The 24 hours of summertime sunlight in Barrow, Alaska is enough to throw any person’s daily schedule into a tailspin. Trying to get a good night’s sleep in broad daylight is tricky enough, and keeping track of whether it’s day or night can be mind bending. But the Lapland Longspur (Calcarius lapponicus) doesn’t seem bothered by the fact the sun doesn’t set in Barrow during the summer. These tiny songbirds manage to keep their internal clock ticking perfectly.
Noah Ashley, a postdoctorate fellow at the University of Alaska Anchorage, has spent the last two summer field seasons in Barrow trying to determine exactly how the Lapland Longspur manages to regulate its behaviors and which external environmental cues they use to reset their circadian rhythms.
Circadian rhythms play a key role in how humans and animals time their behaviors—helping to regulate important daily functions like sleeping and eating.

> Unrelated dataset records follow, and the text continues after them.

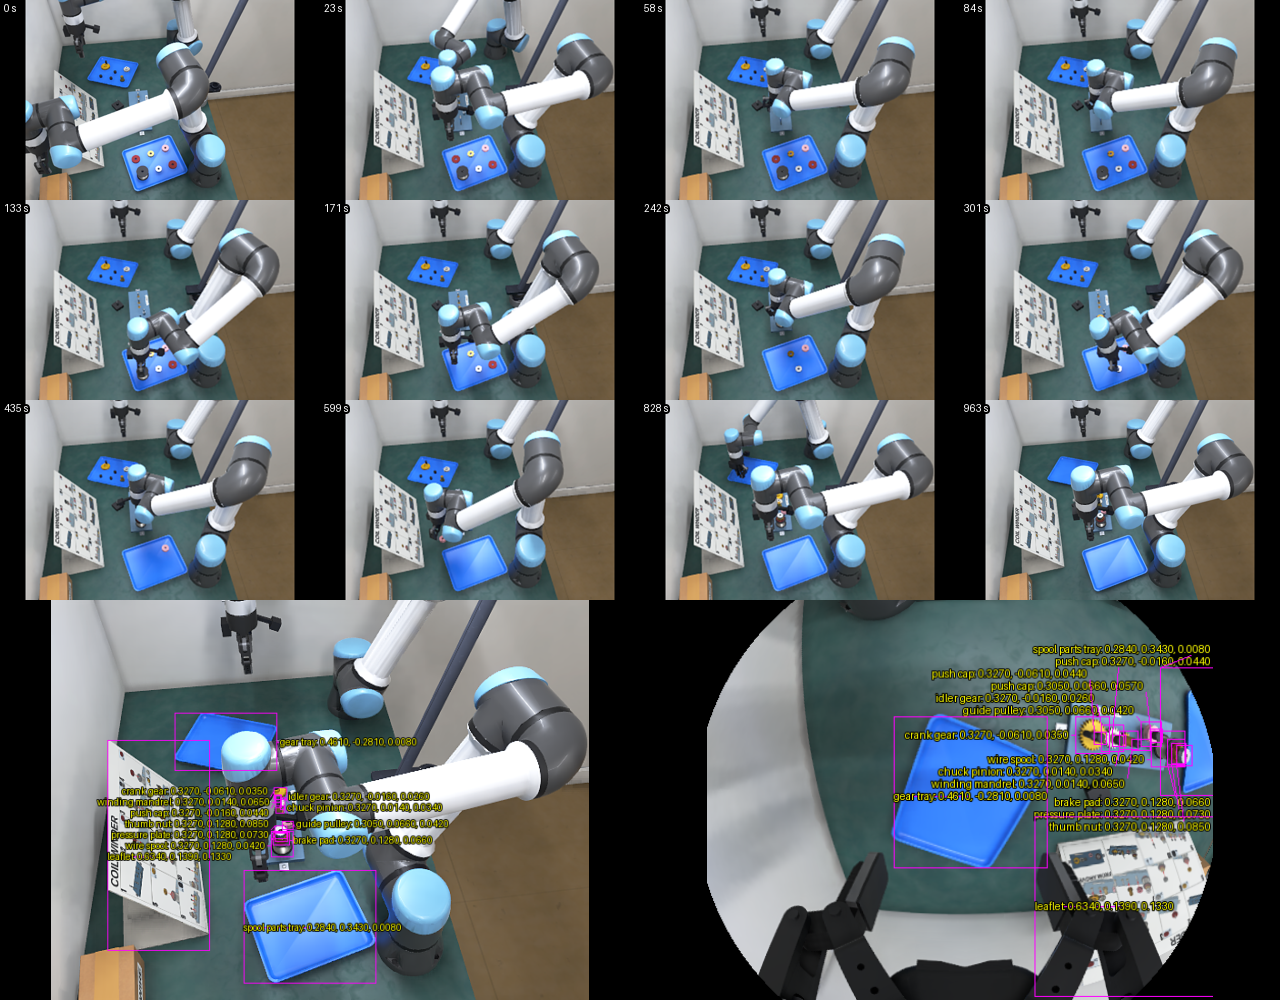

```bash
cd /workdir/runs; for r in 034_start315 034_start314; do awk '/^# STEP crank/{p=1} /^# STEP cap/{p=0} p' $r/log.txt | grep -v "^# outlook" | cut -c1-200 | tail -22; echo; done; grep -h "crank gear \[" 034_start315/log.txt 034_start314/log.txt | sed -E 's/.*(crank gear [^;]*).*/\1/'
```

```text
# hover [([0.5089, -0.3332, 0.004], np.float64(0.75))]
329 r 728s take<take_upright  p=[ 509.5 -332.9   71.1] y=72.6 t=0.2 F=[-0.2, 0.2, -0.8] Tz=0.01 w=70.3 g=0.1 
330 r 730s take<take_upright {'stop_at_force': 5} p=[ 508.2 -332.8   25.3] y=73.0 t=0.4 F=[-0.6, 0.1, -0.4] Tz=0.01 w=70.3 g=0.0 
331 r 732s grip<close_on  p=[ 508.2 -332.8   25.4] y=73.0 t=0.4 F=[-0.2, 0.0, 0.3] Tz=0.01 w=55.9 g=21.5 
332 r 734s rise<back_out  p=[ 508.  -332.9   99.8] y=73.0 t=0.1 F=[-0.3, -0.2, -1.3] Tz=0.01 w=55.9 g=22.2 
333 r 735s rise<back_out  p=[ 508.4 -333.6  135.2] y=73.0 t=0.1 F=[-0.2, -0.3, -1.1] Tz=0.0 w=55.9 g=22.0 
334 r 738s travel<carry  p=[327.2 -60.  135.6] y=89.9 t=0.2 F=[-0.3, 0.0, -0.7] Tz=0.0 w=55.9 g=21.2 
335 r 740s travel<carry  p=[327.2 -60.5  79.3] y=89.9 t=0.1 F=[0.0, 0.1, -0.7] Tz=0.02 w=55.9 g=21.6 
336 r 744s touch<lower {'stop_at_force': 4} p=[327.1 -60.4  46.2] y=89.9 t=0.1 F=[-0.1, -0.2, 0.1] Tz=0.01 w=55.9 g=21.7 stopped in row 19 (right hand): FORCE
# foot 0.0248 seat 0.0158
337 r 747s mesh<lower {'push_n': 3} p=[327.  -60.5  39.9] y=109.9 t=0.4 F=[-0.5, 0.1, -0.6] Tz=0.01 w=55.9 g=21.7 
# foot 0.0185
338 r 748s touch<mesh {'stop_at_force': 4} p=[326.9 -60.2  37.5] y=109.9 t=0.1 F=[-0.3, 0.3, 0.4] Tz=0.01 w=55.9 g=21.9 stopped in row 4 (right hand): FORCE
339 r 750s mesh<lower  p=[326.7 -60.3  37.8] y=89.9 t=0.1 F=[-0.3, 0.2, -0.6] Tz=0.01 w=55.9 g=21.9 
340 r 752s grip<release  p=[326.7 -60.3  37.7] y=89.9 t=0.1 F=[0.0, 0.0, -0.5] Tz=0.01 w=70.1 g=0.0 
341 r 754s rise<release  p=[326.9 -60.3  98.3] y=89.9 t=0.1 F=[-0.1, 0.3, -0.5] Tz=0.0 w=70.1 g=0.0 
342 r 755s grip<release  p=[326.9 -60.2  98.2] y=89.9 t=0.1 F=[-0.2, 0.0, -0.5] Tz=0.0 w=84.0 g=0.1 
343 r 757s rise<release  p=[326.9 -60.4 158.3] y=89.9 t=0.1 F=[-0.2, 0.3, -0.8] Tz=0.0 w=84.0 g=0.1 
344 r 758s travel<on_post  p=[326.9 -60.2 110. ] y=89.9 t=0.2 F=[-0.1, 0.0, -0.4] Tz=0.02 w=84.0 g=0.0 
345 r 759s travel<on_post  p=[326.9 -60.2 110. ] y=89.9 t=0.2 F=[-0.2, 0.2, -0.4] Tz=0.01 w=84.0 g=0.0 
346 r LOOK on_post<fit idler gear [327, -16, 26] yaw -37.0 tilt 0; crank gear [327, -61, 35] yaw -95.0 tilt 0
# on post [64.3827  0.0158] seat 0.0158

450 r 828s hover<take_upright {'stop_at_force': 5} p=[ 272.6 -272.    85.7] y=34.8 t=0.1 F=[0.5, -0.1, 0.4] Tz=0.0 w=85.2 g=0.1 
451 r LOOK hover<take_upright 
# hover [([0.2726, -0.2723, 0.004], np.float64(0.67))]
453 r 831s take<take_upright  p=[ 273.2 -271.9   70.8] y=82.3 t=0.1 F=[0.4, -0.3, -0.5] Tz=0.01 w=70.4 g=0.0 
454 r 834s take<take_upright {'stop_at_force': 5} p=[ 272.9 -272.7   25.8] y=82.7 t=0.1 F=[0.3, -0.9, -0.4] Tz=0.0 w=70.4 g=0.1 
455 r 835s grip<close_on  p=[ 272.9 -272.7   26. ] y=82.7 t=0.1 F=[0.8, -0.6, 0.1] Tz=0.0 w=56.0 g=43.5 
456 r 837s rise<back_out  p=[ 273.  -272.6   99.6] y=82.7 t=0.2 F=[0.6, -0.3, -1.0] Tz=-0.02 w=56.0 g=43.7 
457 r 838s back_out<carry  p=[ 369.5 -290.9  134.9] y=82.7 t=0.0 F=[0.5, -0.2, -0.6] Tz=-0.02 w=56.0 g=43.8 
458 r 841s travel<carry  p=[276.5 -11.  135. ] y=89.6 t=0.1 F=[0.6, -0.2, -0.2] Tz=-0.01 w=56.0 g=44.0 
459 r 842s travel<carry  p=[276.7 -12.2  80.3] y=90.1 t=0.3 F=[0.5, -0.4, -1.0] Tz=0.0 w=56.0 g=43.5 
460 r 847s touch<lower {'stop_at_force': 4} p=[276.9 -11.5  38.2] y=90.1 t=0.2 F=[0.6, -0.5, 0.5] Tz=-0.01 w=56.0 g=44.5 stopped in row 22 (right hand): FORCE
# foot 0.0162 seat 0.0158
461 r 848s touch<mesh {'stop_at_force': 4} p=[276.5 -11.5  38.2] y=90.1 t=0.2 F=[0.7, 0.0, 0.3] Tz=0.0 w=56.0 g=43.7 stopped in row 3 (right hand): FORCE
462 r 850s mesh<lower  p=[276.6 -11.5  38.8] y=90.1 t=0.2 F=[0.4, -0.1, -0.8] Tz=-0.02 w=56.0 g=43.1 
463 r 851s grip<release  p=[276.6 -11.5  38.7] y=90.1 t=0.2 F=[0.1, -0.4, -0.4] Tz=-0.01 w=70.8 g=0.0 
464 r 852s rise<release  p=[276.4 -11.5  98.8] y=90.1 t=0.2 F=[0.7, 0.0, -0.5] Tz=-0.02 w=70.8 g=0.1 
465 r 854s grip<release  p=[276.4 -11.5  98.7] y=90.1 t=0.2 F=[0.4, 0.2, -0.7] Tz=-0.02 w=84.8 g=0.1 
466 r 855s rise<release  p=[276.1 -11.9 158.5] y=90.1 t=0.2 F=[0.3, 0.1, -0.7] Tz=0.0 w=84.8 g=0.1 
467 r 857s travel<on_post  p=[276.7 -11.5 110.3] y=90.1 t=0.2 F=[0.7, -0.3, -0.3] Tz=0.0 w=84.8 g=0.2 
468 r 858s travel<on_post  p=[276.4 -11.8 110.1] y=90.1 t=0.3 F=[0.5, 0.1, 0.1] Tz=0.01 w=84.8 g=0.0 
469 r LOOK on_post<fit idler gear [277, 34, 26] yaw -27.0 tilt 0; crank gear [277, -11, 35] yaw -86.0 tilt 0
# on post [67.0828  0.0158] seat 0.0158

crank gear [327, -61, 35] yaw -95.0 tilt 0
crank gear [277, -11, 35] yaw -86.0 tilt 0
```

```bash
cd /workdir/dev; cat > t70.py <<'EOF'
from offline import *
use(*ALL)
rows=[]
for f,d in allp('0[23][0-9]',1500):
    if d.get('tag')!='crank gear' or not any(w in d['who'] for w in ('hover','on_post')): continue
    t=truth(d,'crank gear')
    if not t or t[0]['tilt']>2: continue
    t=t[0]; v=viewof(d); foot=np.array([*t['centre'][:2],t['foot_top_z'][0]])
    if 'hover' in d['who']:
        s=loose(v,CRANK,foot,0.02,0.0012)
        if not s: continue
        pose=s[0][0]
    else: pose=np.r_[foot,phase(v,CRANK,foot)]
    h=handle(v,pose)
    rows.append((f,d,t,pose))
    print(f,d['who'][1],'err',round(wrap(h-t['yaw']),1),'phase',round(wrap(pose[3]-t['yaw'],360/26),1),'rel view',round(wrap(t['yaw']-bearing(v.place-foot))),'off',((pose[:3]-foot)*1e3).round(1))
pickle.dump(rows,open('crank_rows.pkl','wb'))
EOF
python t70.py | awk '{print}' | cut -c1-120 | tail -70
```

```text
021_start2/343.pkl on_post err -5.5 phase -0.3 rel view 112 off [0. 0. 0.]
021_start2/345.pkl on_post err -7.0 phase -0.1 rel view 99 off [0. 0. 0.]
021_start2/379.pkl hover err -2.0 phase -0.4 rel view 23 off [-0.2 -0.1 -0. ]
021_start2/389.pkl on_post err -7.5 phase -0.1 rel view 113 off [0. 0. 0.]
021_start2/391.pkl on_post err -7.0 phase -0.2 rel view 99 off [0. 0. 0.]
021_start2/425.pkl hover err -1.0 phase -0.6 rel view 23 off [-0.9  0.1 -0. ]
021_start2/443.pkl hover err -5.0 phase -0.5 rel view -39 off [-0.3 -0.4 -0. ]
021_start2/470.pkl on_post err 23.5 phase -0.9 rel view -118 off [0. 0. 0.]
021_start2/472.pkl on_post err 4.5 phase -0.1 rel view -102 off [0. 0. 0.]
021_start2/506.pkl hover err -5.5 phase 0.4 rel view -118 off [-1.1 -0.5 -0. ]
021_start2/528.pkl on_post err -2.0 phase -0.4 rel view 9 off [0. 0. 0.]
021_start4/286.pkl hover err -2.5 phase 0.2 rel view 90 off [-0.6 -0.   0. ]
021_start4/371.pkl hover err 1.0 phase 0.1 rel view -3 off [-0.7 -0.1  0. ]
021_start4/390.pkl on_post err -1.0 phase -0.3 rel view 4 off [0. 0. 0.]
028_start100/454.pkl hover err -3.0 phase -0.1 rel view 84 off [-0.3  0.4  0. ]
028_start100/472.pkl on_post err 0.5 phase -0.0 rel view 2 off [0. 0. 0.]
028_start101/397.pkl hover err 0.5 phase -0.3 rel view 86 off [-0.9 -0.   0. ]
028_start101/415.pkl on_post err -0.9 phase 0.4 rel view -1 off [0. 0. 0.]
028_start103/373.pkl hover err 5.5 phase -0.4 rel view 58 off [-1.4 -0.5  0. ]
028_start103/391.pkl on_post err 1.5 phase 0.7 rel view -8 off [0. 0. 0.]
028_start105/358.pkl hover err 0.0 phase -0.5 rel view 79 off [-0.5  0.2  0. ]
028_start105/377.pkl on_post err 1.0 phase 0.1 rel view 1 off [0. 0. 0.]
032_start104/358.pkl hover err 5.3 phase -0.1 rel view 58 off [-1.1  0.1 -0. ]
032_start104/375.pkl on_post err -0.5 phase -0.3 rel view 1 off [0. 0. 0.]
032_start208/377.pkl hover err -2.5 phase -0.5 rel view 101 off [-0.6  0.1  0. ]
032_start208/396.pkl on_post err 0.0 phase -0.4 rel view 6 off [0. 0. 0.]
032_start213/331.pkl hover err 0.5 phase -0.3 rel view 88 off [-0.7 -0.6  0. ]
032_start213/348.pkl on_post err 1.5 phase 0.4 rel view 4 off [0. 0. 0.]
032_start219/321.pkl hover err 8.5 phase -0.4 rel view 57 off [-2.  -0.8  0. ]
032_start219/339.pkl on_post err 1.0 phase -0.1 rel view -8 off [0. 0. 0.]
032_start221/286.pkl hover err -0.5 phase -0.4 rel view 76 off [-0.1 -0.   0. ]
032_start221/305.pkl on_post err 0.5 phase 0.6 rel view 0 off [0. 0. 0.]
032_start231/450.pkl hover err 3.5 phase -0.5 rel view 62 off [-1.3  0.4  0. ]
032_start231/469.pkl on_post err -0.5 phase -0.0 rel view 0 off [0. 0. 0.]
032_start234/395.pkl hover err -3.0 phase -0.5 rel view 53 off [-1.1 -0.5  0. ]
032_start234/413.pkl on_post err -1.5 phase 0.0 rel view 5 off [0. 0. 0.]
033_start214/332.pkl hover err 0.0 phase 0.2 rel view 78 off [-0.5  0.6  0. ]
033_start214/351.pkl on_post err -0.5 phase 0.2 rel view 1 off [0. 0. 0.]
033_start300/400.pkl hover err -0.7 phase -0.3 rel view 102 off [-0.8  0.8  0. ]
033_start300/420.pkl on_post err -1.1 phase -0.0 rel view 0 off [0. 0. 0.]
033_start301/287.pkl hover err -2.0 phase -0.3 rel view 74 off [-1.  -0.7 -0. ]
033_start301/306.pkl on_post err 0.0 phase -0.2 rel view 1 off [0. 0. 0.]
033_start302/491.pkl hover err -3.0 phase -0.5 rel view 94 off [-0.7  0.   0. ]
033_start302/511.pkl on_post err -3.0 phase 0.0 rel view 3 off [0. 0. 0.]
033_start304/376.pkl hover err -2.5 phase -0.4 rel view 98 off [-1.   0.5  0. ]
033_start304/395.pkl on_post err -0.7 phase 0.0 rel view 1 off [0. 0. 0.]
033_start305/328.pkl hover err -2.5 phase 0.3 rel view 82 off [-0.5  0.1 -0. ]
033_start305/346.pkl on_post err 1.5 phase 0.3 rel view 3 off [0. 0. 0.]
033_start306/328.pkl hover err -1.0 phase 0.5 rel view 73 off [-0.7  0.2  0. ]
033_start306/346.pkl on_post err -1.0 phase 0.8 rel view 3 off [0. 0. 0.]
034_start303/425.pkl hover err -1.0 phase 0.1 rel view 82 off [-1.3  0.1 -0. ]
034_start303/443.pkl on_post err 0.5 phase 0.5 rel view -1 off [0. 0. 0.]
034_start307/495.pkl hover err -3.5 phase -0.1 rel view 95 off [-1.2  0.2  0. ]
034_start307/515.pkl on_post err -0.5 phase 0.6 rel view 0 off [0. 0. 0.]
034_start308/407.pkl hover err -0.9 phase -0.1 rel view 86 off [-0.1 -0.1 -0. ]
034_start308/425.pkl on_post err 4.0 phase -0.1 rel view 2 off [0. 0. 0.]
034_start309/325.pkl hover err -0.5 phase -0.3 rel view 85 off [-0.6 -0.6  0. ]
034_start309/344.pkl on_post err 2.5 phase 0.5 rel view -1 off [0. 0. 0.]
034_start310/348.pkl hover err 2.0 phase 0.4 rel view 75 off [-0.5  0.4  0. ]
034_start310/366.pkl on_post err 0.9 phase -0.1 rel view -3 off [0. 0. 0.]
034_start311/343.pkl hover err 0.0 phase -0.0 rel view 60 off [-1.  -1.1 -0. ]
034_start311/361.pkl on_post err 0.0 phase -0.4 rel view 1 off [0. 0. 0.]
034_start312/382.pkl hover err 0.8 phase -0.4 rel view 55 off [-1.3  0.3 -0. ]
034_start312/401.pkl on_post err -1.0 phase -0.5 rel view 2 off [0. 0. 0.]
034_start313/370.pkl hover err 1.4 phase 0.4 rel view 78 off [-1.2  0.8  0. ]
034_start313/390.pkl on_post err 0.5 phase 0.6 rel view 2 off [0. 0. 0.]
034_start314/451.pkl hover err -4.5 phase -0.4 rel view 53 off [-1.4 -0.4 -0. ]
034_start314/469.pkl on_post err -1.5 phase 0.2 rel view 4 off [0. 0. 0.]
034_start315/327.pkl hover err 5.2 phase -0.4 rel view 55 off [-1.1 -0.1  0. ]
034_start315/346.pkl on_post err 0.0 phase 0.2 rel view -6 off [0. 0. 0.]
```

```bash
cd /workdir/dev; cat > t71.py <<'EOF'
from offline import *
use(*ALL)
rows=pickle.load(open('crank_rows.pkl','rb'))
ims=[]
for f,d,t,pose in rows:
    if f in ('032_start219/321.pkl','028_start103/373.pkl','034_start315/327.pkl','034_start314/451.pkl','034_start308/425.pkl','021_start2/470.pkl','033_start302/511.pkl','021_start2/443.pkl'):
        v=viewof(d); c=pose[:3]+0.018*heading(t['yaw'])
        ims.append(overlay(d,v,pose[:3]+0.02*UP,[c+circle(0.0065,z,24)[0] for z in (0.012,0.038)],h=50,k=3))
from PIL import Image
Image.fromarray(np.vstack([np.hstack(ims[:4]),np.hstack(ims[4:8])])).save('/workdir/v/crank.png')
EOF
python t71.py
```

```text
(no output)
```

Normally, these rhythms are synchronized everyday by the light-dark patterns of the day and night. During the long periods of daylight or darkness in the Arctic, caribou and other birds like the Rock Ptarmigan will completely abandon their circadian rhythms. But the Lapland Longspur does just the opposite.
“When they’re in Alaska during the breeding season, these birds will actually exhibit a very distinct rhythm that other animals will abandon,” Ashley explained. “They will be active throughout the entire day. And then around subjective ‘midnight’ they’ll basically hunker down in the tundra and become quiescent until about 4:30 a.m. These birds are synchronizing their rhythms with some unknown environmental signal that other animals are not cueing in on.”
The Lapland Longspur’s very punctual behavior patterns piqued Ashley’s curiosity. He speculated that subtle changes in light intensity or slight variations to the color of the sunlight as the day progressed might actually be regulating the birds’ behavior. With funding from the National Science Foundation he put together a team and set out to unravel these little birds’ timely mystery.
Working on a Bird’s Schedule
The Lapland Longspur is the Arctic’s most abundant songbird. Every year, flocks of these birds set out from southern Canada and the northern United States to their Arctic breeding grounds where they will attract a mate and raise their young. They arrive in Barrow every year like clockwork around May 26 and stay until early September. The breeding season is short, leaving Ashley and his team little time to study the birds.
(Listen to the vocalizations of a male Lapland Longspur: LALO1)
Observing the behavioral rhythms of the birds is a 24-hour process. “In order to study circadian rhythms, you have to be a morning person, a late-night person and everything in between,” Ashley joked. Over the past two field seasons Ashley has trained four Alaskan native high school students and three University of Alaska undergraduate students to help with his fieldwork.
The team takes shifts observing the birds’ behaviors throughout the day and night, recording songs, and noting the location and number of nests tucked in the tundra grass.
They also capture the birds using baited walk-in traps called potter traps. Once the birds are captured, the researchers take detailed measurements, draw blood samples to quantify levels of melatonin (a hormone closely associated with circadian rhythm in animals), and band the birds for record keeping purposes before letting them go.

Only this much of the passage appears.